Yarra Council is required by State Government to revalue all properties within the municipality. Revaluations are conducted every 2 years by each of Victoria’s 79 councils. Valuations are used to determine a property owners’ share of the total rate revenue collected.
This year your valuation will be the same as last year unless you have had a supplementary valuation.
How can I calculate my rates bill?
Your rates bill is calculated by multiplying your property’s Net Annual Value (NAV) by the rate in dollar (4.4480). For residential properties the NAV is 5% of the CIV (which is the Capital Improved Value or total market value of your house and land).
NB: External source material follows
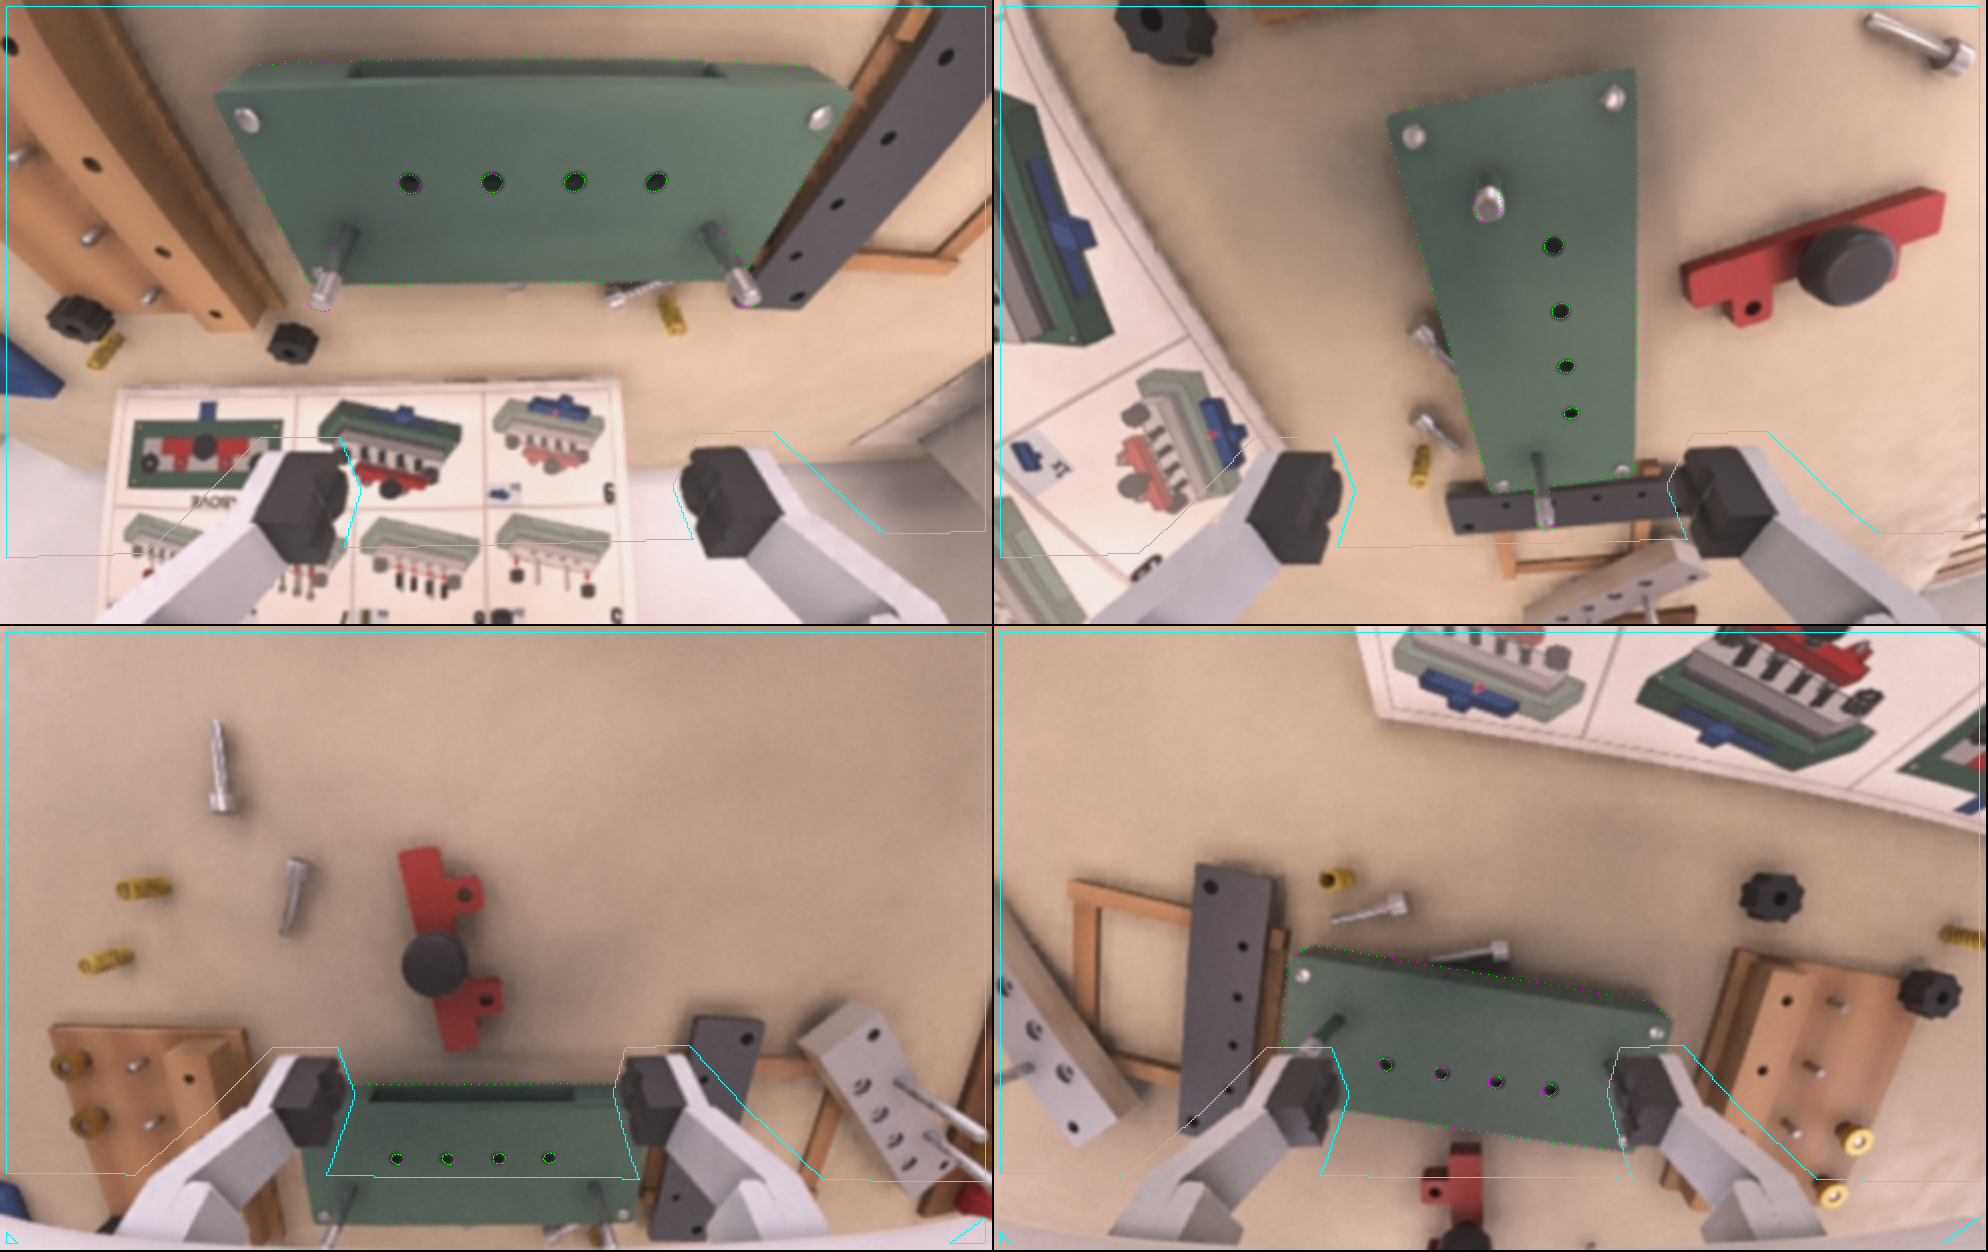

The rate in the dollar is calculated by dividing the total valuations of all properties in Yarra into the $67.3 Million needed by Council to deliver its services.
The following example illustrates how a rate bill is calculated for a property in Yarra.
The Residential Value is $550,000
5% of $550,000 (CIV) = $27,500 (NAV)
$27,500 (NAV) x 4.4480 (rate in the dollar)
Rate bill = $1,223.20
An objection is a formal administrative process governed by law and recognised by the Courts. The requirements and obligations of all parties are detailed in the Valuation of Land Act (1960).
An occupier or person liable to pay rates aggrieved by an assessment of value of any land (property) can lodge an objection to that valuation.
Objections must be lodged on the prescribed form. Particulars of the objection must be provided. The grounds for the objection must be stated!
Objections MUST be lodged within two months of the ISSUE of the rate notice. Objections are only applicable to the year they are lodged.
The valuer will contact the objector to discuss the objection and arrange a suitable time to inspect the property. Further consideration will be given to relevant sales of surrounding properties, property data, property condition, etc.
The valuer will determine an outcome after this review. The result can alter the valuation up or down by any amount, or the Valuer can elect to leave the assessment at its original Level.
In certain circumstances, valuations must be performed between general valuations. These are known as supplementary valuations.
For example, they are required when properties are:
Supplementary valuations bring the value of the affected property into line with the general valuation of other properties within the municipality. Values are assessed at the date of the general valuation currently in use.
Supplementary valuations are made when required, usually on a monthly basis.